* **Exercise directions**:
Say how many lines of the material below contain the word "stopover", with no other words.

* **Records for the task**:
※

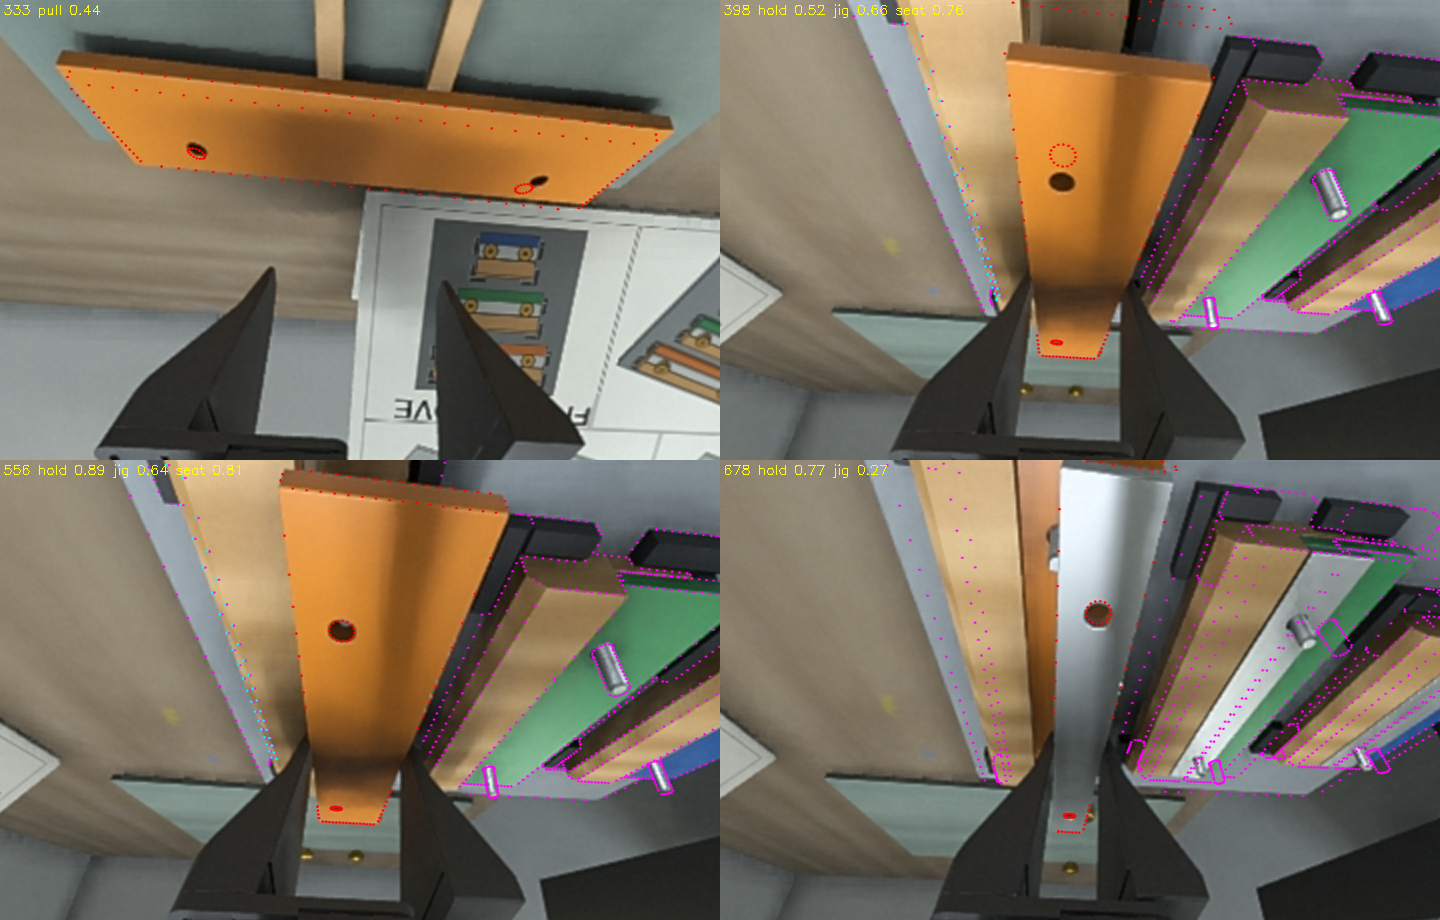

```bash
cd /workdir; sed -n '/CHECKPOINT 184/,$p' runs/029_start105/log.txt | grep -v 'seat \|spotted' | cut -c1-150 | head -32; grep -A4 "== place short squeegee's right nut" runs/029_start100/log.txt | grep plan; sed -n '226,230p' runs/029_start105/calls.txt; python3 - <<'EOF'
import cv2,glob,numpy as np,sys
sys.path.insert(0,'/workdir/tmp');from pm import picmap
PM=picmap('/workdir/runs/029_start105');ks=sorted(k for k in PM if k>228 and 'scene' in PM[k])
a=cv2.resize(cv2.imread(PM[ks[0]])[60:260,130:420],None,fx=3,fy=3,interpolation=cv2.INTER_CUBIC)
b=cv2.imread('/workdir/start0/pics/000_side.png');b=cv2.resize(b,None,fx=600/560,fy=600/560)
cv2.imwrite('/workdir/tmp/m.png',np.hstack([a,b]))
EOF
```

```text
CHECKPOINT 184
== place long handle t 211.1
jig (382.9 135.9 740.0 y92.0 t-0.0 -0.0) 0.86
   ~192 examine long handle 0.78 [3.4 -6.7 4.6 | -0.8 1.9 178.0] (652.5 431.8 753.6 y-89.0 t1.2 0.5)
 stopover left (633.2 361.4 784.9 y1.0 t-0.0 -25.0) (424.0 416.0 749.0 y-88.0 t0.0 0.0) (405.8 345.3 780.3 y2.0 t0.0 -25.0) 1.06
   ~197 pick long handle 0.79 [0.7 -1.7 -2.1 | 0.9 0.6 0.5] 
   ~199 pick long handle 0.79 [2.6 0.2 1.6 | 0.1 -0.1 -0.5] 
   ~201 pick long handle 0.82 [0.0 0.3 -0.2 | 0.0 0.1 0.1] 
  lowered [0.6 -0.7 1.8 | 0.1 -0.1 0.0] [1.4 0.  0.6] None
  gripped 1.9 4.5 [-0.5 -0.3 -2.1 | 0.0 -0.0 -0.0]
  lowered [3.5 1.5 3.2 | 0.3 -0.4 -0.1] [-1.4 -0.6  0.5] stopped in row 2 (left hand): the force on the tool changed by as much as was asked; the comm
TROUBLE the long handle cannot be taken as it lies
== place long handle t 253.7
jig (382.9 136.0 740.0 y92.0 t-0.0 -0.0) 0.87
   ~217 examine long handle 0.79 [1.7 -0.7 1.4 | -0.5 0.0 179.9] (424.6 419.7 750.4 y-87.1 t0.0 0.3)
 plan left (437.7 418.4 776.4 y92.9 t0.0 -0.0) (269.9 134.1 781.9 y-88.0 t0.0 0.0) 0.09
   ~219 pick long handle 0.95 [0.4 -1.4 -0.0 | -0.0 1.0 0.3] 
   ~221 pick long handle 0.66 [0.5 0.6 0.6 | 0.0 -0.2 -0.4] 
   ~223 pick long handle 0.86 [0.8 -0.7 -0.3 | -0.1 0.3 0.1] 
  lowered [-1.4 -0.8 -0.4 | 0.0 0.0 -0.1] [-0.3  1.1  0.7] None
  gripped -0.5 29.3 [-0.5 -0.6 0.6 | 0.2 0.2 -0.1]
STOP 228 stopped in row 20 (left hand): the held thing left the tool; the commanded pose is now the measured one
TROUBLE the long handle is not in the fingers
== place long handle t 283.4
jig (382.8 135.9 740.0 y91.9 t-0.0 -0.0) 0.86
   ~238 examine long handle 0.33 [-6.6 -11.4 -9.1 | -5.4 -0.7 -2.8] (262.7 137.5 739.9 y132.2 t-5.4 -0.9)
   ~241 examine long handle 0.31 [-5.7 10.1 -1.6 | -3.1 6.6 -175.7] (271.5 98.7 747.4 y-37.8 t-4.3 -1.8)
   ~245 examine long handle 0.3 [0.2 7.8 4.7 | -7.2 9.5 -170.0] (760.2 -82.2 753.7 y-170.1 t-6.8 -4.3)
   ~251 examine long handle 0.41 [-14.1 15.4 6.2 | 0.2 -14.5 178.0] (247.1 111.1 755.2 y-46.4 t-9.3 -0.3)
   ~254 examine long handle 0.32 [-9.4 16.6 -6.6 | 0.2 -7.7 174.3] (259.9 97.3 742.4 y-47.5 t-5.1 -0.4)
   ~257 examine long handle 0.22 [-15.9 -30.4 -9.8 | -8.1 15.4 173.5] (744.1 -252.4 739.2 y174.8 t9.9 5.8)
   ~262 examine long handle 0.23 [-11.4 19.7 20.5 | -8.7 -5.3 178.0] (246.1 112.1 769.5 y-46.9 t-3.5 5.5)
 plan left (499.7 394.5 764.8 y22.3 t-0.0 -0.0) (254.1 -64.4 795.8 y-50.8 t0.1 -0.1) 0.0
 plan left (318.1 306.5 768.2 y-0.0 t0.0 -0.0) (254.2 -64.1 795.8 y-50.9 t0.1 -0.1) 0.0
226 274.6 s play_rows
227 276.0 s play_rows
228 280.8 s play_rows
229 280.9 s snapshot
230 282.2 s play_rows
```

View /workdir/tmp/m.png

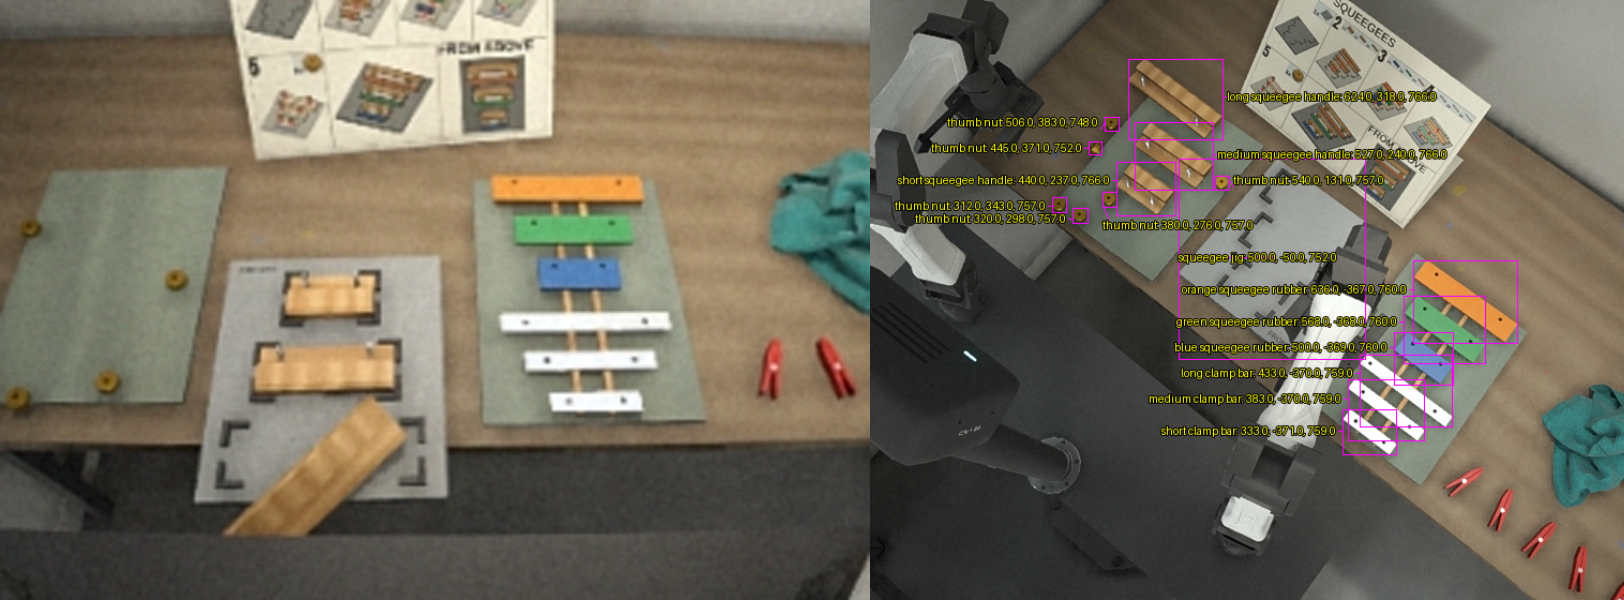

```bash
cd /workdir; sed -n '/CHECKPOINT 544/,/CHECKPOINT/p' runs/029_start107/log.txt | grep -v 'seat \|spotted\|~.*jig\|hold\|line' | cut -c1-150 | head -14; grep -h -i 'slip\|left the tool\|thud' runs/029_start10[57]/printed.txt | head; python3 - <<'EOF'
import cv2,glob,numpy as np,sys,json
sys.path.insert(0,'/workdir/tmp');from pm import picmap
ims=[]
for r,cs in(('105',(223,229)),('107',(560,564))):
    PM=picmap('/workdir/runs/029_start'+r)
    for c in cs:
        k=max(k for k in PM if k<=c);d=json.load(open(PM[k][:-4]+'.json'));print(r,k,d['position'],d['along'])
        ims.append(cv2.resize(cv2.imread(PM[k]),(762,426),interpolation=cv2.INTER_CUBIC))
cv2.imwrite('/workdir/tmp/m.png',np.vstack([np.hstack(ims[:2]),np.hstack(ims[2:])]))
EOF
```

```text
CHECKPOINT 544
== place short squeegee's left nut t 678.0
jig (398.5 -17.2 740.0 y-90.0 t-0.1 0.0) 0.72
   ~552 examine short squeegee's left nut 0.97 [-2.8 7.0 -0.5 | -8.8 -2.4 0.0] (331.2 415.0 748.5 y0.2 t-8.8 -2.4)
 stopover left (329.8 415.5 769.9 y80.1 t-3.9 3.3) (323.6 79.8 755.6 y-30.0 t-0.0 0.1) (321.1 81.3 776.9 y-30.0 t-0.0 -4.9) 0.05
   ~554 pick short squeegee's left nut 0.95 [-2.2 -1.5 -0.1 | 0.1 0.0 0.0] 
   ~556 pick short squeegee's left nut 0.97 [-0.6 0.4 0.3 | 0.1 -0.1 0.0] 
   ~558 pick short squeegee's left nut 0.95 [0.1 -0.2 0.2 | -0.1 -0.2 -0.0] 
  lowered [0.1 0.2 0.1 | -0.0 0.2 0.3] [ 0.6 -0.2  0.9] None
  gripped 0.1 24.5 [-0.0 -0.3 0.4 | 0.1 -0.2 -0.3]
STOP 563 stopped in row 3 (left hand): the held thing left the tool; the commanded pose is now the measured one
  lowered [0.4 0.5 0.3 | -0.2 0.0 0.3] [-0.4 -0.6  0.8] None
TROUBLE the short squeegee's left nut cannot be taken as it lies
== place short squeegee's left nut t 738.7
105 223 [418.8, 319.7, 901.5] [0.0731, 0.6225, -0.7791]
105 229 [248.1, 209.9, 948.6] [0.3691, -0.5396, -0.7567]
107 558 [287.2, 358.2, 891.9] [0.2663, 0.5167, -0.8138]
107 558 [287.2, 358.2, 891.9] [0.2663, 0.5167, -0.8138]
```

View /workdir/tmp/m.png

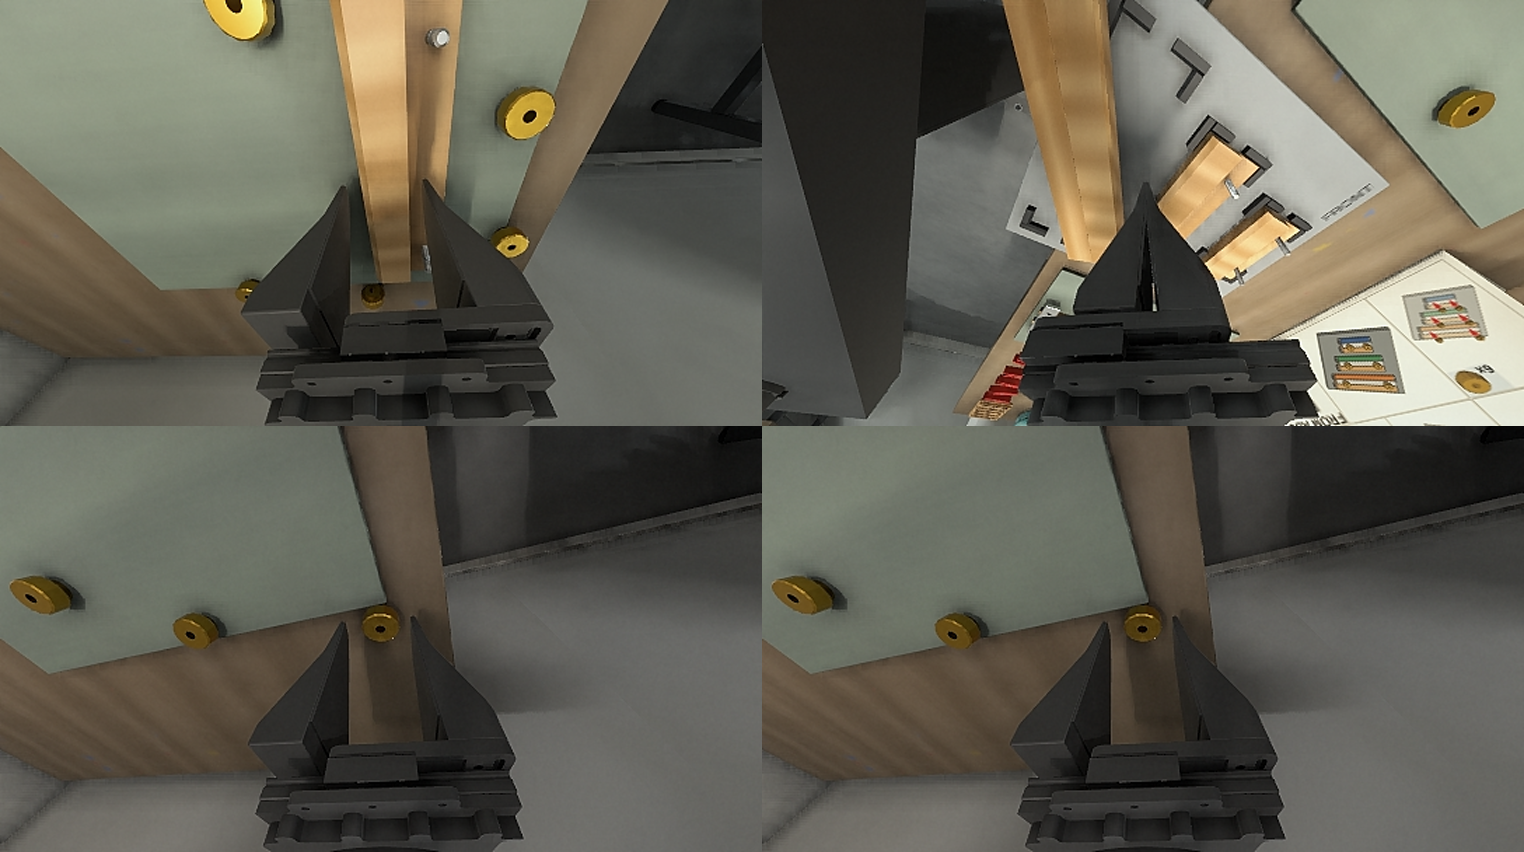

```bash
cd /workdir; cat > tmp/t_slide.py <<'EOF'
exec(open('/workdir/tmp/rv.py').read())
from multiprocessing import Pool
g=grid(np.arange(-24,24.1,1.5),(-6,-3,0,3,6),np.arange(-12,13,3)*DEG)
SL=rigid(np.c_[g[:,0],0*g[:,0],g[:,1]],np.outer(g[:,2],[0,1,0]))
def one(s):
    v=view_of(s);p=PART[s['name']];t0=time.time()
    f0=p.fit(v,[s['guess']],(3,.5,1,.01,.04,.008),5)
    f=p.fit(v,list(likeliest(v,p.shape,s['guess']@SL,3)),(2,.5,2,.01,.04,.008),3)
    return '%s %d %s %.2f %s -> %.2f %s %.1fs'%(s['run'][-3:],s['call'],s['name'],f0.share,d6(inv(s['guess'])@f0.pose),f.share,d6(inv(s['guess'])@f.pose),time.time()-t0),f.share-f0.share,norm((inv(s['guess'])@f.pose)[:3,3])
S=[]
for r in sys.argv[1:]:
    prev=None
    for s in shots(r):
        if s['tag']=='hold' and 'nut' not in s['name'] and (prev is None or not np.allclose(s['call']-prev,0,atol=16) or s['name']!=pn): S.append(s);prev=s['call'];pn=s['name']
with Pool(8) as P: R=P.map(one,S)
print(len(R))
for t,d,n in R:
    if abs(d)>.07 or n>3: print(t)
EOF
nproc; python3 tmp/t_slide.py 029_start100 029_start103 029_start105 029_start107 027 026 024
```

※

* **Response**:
2